Sedangkan rekan penulis dari Universitas Tokyo, Jepang, Akira Mori mengungkapkan bahwa keanekaragaman hayati bersifat sangat regional. Karena itu, upaya penelitian yang dilakukan adalah untuk menyatukan pendapat para ahli regional dari seluruh dunia belum pernah terjadi sebelumnya.
“Dari perspektif keragaman dan inklusivitas sosial dan budaya, meskipun belum tentu lengkap, saya yakin kami telah memberikan saran-saran tertentu untuk diskusi kebijakan internasional di masa depan,” ungkapnya.
Hal lain yang bisa dipetik dari temuan itu adalah hilangnya keanekaragaman hayati global kemungkinan besar akan berdampak berbahaya pada ekosistem dan mengurangi kontribusi alam bagi manusia.
Hal yang perlu dilakukan untuk mengatasi kehilangan itu menurut Profesor Knops adalah harus ada strategi pembagian lahan berfokus pada pemikiran tentang bagaimana pertanian dan kota dapat hidup berdampingan dengan keanekaragaman hayati.
“Strategi penghematan lahan memperluas ukuran kawasan lindung untuk meningkatkan keanekaragaman hayati sambil mempertahankan praktik pertanian intensif di tempat lain,” jelasnya.
Karena secara historis, ada penekanan yang lebih besar pada penghematan lahan dan pembuatan cagar alam, yang diajukan terutama oleh laki-laki kulit putih Amerika Utara dan Eropa.
“Perempuan dan orang-orang di Cina, Amerika Selatan dan Afrika, lebih menekankan pada pembagian tanah.
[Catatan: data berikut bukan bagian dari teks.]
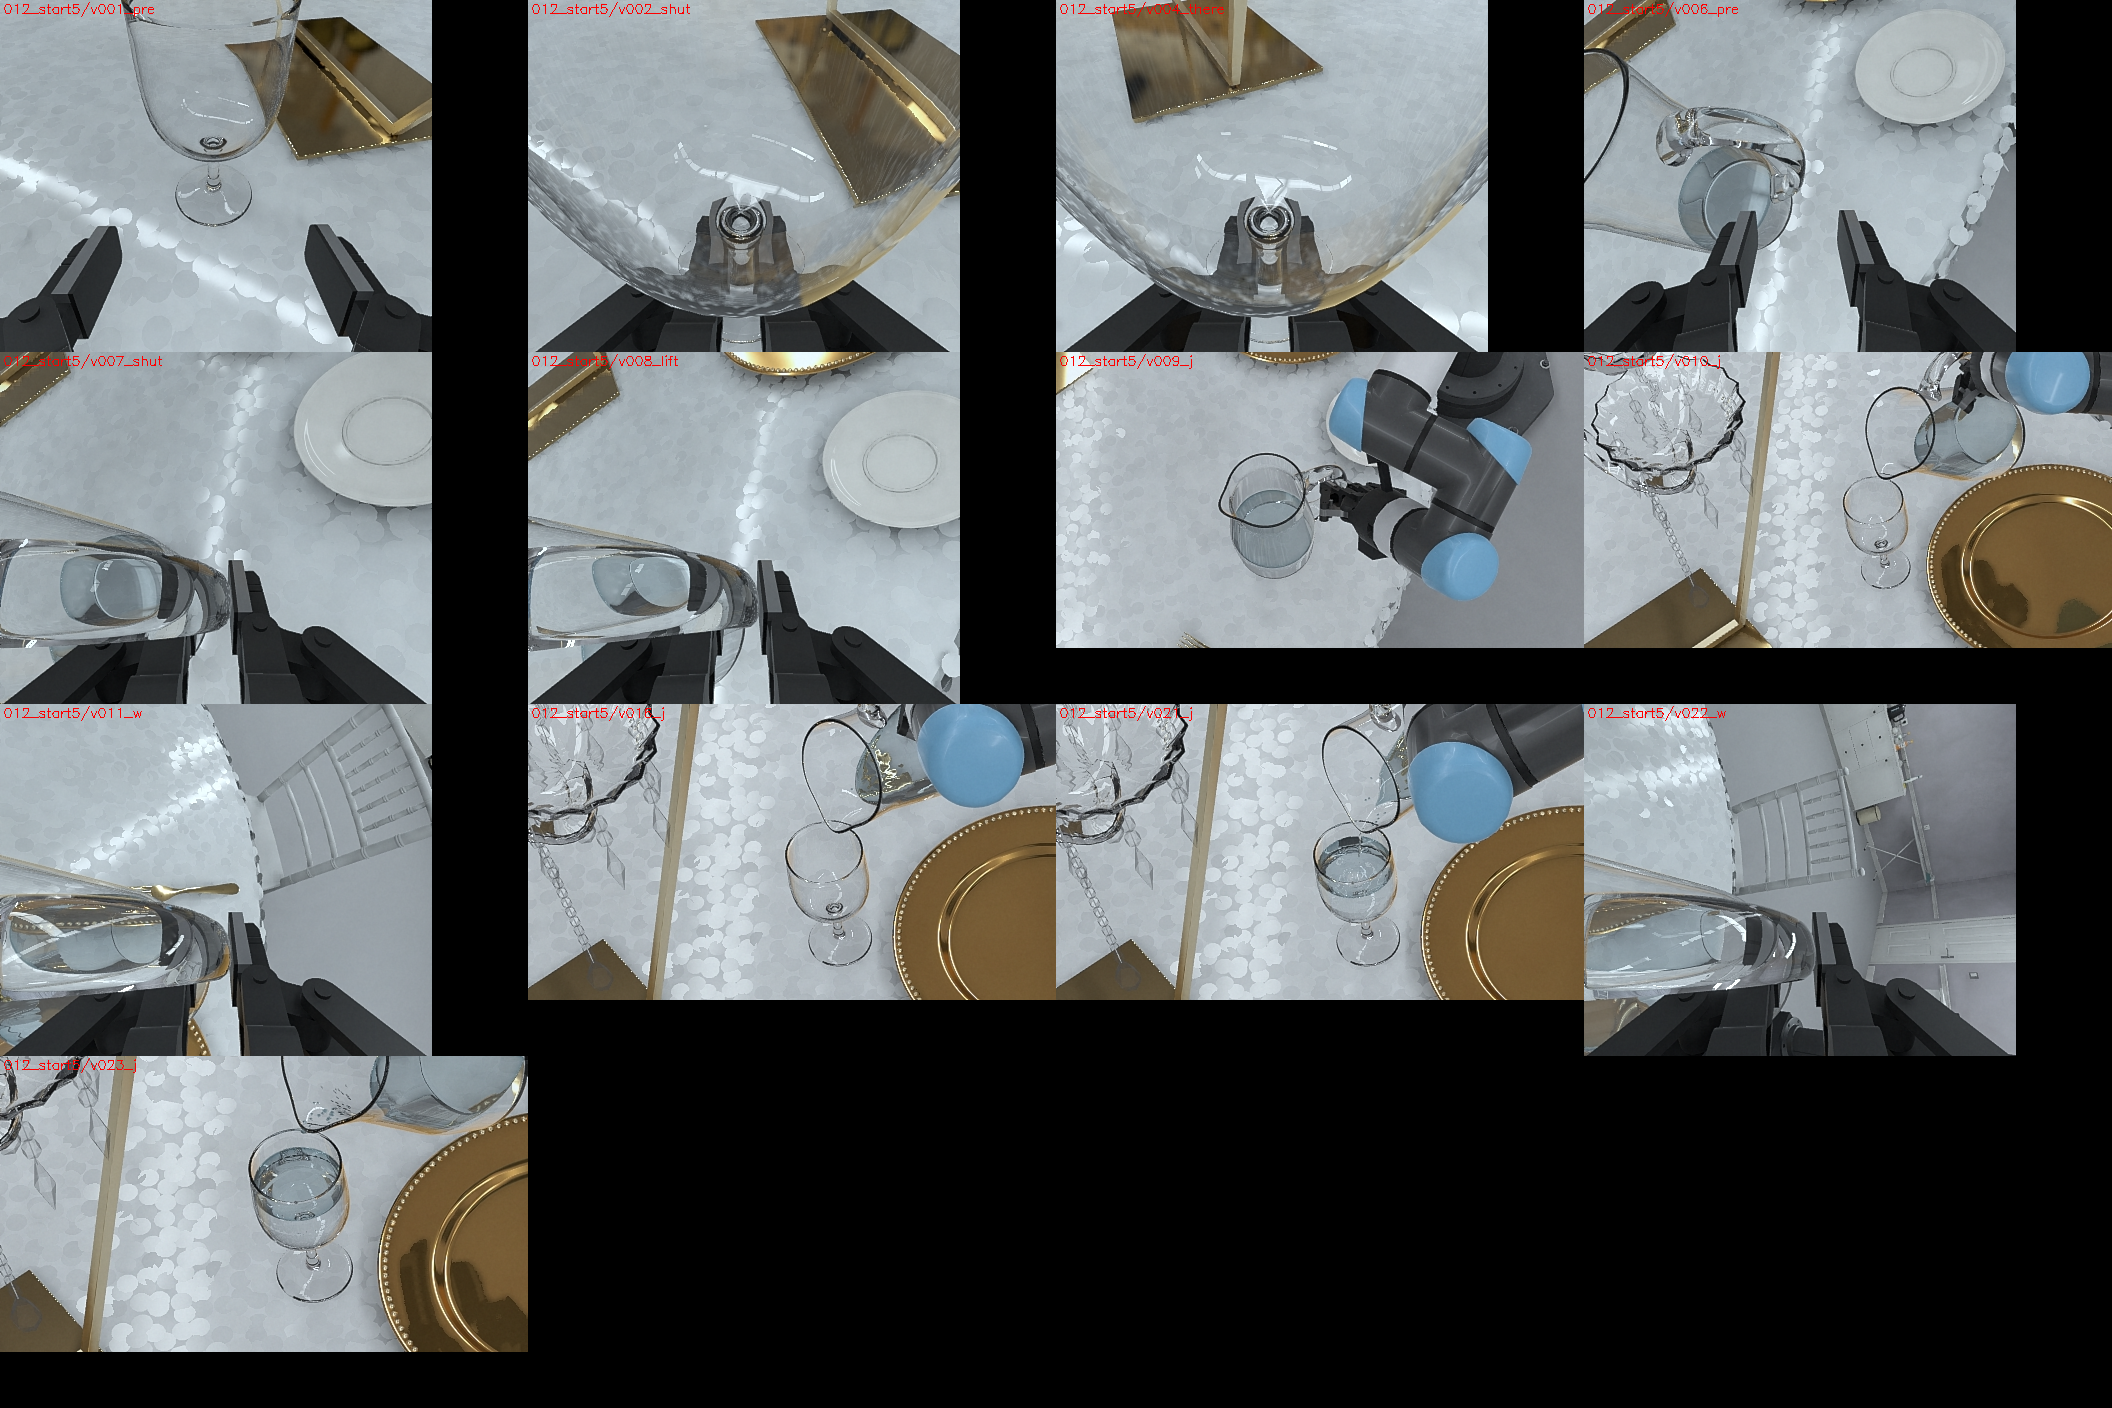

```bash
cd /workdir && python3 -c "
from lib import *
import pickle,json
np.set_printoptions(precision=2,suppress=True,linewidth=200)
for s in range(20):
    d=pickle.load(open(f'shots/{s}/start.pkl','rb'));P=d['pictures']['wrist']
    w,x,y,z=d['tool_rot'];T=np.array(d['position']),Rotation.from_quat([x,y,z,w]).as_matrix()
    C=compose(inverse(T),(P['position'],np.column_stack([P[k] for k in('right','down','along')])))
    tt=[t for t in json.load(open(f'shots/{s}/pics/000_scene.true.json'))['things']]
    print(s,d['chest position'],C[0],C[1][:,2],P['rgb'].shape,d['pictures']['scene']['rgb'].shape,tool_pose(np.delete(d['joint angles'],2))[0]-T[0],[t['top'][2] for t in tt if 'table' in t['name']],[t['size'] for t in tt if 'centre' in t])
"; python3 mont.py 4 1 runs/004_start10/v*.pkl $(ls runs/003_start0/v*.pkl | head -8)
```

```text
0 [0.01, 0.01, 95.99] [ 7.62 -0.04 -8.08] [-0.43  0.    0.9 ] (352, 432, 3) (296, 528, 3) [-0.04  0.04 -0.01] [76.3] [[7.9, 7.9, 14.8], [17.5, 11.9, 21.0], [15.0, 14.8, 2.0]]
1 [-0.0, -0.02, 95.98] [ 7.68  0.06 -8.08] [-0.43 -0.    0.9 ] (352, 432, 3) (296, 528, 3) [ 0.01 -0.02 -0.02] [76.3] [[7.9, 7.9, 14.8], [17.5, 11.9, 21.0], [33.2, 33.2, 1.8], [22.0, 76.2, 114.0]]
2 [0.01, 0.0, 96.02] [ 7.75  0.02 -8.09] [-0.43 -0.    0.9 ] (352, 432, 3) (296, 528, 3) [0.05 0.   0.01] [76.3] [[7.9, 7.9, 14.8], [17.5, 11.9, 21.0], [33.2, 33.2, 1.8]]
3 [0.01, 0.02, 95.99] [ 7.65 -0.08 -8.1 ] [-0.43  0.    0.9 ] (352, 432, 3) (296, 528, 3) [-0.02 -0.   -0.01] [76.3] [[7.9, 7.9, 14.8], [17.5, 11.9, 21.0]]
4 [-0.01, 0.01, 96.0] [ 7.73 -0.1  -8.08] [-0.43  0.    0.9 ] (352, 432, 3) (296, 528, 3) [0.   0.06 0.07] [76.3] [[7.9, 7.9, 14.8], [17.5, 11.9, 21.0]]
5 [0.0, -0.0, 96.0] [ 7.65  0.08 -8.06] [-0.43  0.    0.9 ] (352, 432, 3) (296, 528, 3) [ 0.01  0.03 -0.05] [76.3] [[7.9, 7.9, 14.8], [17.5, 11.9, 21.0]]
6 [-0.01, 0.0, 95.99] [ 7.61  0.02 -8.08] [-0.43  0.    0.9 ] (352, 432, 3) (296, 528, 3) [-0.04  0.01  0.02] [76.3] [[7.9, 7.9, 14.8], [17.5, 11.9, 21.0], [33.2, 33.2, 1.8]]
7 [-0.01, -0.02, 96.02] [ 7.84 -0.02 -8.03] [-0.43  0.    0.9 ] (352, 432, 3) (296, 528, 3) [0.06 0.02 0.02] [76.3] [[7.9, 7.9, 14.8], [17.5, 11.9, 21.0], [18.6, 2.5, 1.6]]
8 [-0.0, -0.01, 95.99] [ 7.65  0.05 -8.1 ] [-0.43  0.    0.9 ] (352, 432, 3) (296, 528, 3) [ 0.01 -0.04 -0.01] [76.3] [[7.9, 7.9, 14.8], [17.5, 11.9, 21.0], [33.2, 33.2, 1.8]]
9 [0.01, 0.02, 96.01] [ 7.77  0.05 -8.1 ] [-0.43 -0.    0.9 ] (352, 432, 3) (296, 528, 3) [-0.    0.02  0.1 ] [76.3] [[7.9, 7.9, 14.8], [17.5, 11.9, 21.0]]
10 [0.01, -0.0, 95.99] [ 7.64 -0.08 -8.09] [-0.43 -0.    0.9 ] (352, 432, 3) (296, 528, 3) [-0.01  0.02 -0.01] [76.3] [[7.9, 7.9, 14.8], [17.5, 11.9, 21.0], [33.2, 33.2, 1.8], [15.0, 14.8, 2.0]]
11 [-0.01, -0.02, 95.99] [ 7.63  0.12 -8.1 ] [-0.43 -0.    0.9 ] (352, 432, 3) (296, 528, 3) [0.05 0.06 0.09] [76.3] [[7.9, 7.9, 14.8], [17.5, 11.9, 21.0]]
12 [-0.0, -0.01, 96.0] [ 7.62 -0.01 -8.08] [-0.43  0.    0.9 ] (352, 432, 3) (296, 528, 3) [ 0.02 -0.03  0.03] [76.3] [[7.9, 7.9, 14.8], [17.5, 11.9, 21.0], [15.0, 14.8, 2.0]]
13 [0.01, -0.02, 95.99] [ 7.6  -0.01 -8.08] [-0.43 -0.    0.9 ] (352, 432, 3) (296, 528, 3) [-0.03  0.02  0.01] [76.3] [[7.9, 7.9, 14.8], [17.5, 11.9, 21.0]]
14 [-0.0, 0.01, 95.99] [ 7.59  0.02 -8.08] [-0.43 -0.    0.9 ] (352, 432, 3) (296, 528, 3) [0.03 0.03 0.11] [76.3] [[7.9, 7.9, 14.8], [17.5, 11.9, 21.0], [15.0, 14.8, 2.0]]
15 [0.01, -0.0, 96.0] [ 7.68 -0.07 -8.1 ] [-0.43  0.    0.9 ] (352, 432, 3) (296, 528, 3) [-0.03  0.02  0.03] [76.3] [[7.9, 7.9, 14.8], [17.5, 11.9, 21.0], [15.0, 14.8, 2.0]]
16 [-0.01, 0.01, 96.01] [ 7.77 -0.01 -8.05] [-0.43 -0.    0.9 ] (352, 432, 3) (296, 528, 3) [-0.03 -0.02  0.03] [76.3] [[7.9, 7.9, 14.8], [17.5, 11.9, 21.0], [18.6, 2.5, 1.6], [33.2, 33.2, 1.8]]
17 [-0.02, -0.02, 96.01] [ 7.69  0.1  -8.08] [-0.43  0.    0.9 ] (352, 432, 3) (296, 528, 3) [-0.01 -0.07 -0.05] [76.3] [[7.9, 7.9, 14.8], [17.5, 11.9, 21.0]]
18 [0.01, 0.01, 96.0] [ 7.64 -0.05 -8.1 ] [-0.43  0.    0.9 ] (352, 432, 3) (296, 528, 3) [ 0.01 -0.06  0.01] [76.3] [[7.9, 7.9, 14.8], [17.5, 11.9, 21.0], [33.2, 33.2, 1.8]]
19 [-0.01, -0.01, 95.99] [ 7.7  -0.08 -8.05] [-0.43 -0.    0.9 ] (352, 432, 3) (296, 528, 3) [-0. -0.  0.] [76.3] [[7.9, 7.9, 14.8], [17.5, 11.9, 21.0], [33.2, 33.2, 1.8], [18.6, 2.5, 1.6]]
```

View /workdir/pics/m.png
Temuan ini menunjukkan bahwa mungkin ada fokus yang tidak proporsional pada penghematan lahan. Harus ada lebih banyak pertimbangan untuk pembagian lahan,” tambahnya.
Jika kita tidak bisa mengantisipasi kehilangan keanekaragaman hayati, maka bisa jadi “kiamat” bagi ekosistem. Karena setiap spesies memiliki rantai makanannya sendiri dan perlu berinteraksi dengan spesies lain dalam ekosistem, yang masing-masing penting bagi ekosistem.